IRELAND v GRANT [2016] NZHC 2752 [17 November 2016]
[3] The respondents oppose this costs application and submit that at most costs throughout should lie where they fall.
Procedural Background
[4] The applicants (the Irelands) sought an order from the Family Court under the Law Reform (Testamentary Promises) Act 1959 (the TPA) with respect to a farm property at Portobello Road, Dunedin (the farm), which was the major asset in the estate of the late Mrs Osmand.
[5] Their application to the Family Court was advanced on the ground that the Irelands had undertaken work and rendered services to Mrs Osmand during her lifetime and that she had expressly promised to reward them for this work and services by leaving the farm to the Irelands. In a will she made in 1991, indeed Mrs Osmand had left the bulk of her estate and the farm to Mr Ireland. But in both her later and last wills signed by her in 2001 and 2008 respectively, Mrs Osmand revoked this and left all her estate to her adoptive daughter, Ms Busch.
[6] In the Family Court decision, a reserved judgment delivered by Judge Flatley, the Ireland’s claim was dismissed. The Judge found that no testamentary promise was made to the Irelands by Mrs Osmand in terms of the TPA.
[7] On 24 January 2014, the Irelands appealed that Family Court decision to this
Court, on the following stated grounds:
…the Learned Family Court Judge erred in fact and in law in the following respects:
(a) In failing to grant the Appellants relief under the Law Reform
(Testamentary Promises) Act 1949;
(b) In determining that the Appellants did not establish that the deceased made a promise of testamentary disposition as a reward for service rendered or work done when the evidence clearly established the existence of such a promise in return for the Appellants moving in New Zealand from their home in England;
(c) There was no proper basis for the determination that the appellants fabricated and manipulated evidence.
[8] Following a two day hearing in this Court, on 2 July 2014, I allowed the appeal. In finding for the Irelands on this appeal, effectively I divided the estate between them and Ms Busch (who was previously in effect Ms Osmand’s major beneficiary) so that the Irelands ended up with a one half share of the estate’s farm property. In relation to costs in that decision, I stated:1
[116] As to costs on this appeal, I express the tentative view, without predetermining the issue, that costs should lie where they fall in this matter and that it should not be taken for granted that costs will be borne by the estate.
[117] The parties are to agree on costs. If they cannot, the parties may file memoranda on costs sequentially.
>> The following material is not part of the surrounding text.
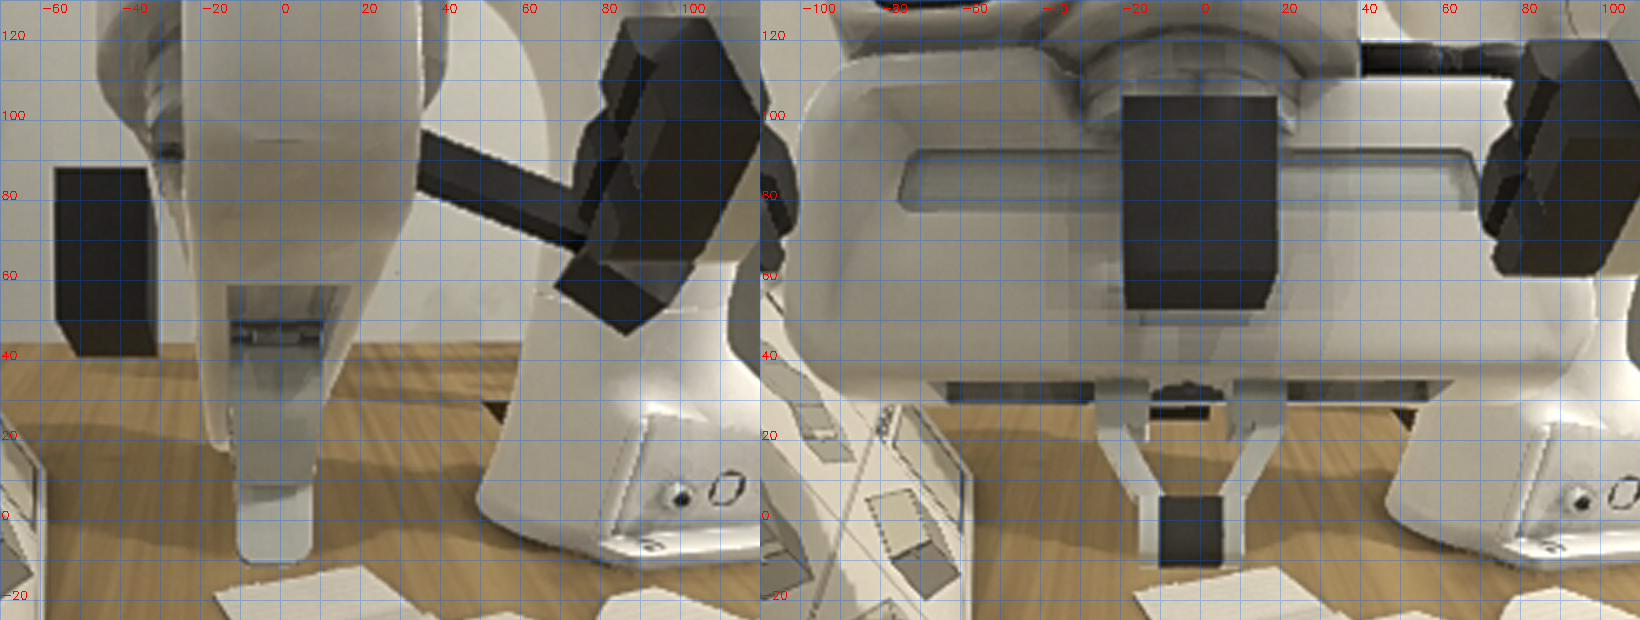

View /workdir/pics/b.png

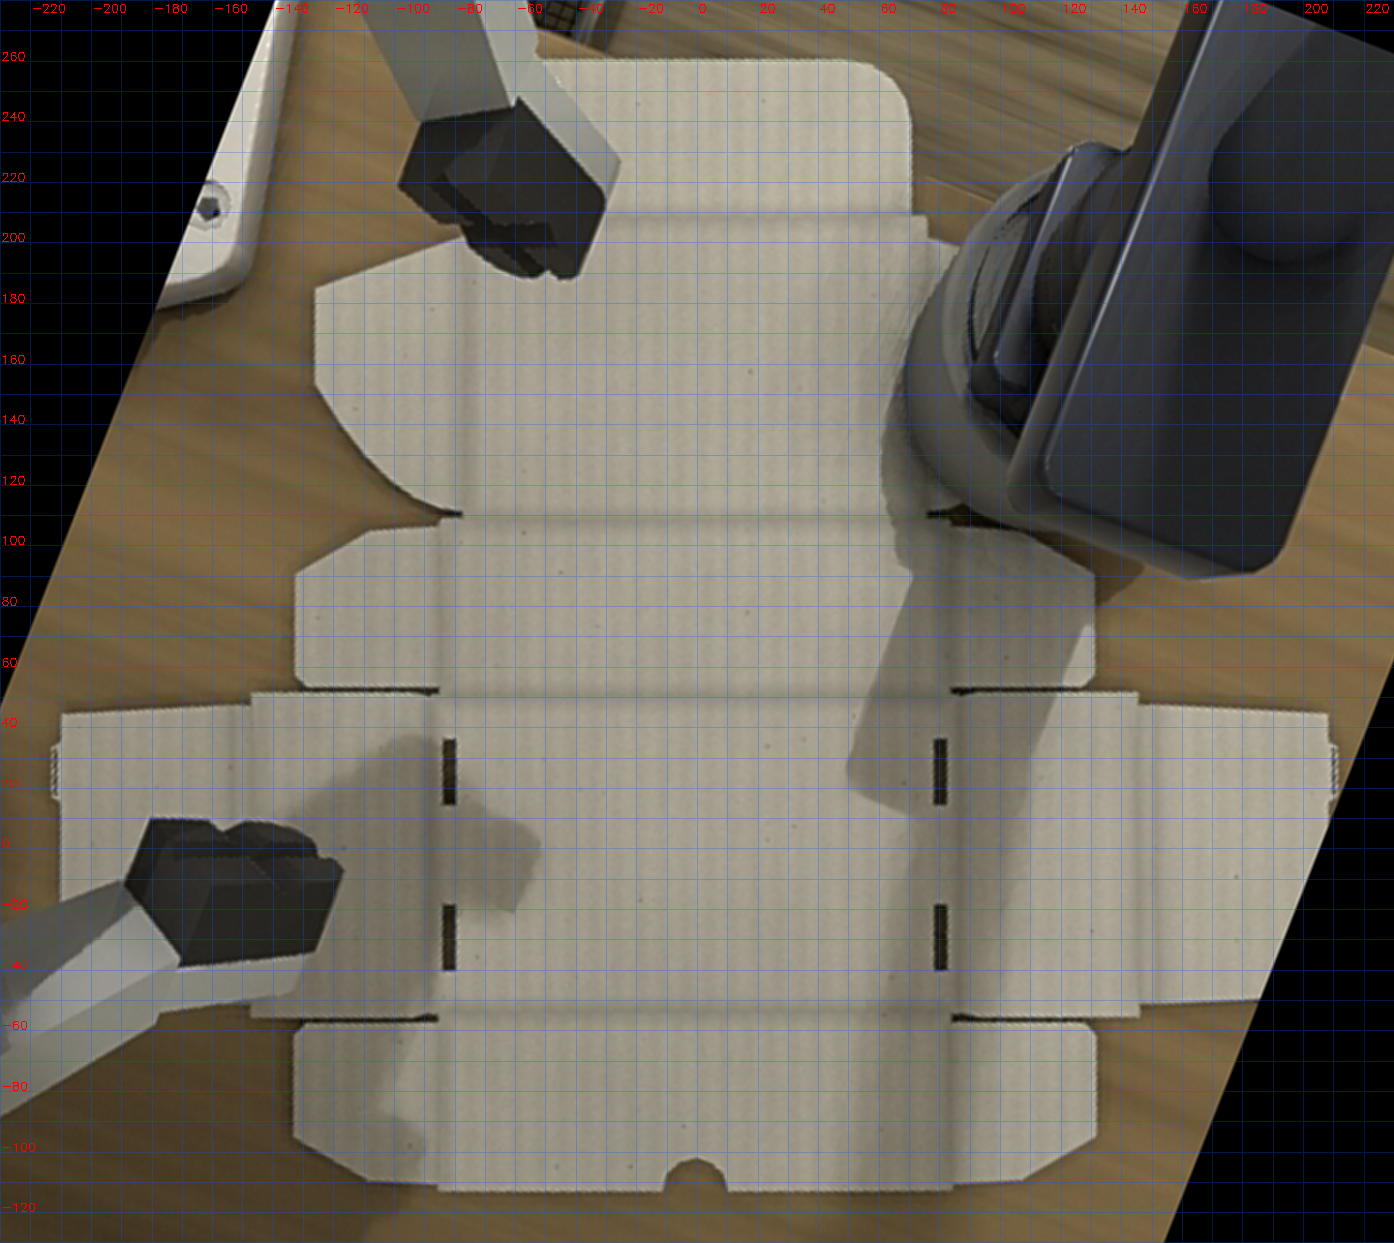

[9] Subsequent to that decision, a memorandum dated 13 November 2013 was filed on behalf of the Irelands indicating that costs could not be agreed. Mr Andersen, counsel for the Irelands, referred this Court to the general principle, applicable in both the then District Court Rules 2009 and the current High Court Rules, that the party who fails with respect to a proceeding should pay costs to the party who succeeds. The Irelands’ therefore sought costs as he outlined as follows:
(a) Costs in the Family Court of $26,582.50 plus disbursements of $40.59 payable by the estate based on the District Court 2B scale and;
(b) Costs in the High Court of $13,860.50 plus disbursements of
$2,302.20 payable by the respondents based on the High Court 2B
scale.
[10] Meanwhile, the second respondent, Ms Busch, had sought from this court leave to appeal my 2 July 2014 decision to the Court of Appeal. On 10 October
2014, I dismissed this leave application on the ground that the threshold for an appeal to the Court of Appeal had not been met. In my judgement dismissing leave to appeal, I held that costs on the leave application were to follow the event in the usual way. They were therefore awarded to the Irelands, this being on a category 2B basis, to be fixed by the Registrar.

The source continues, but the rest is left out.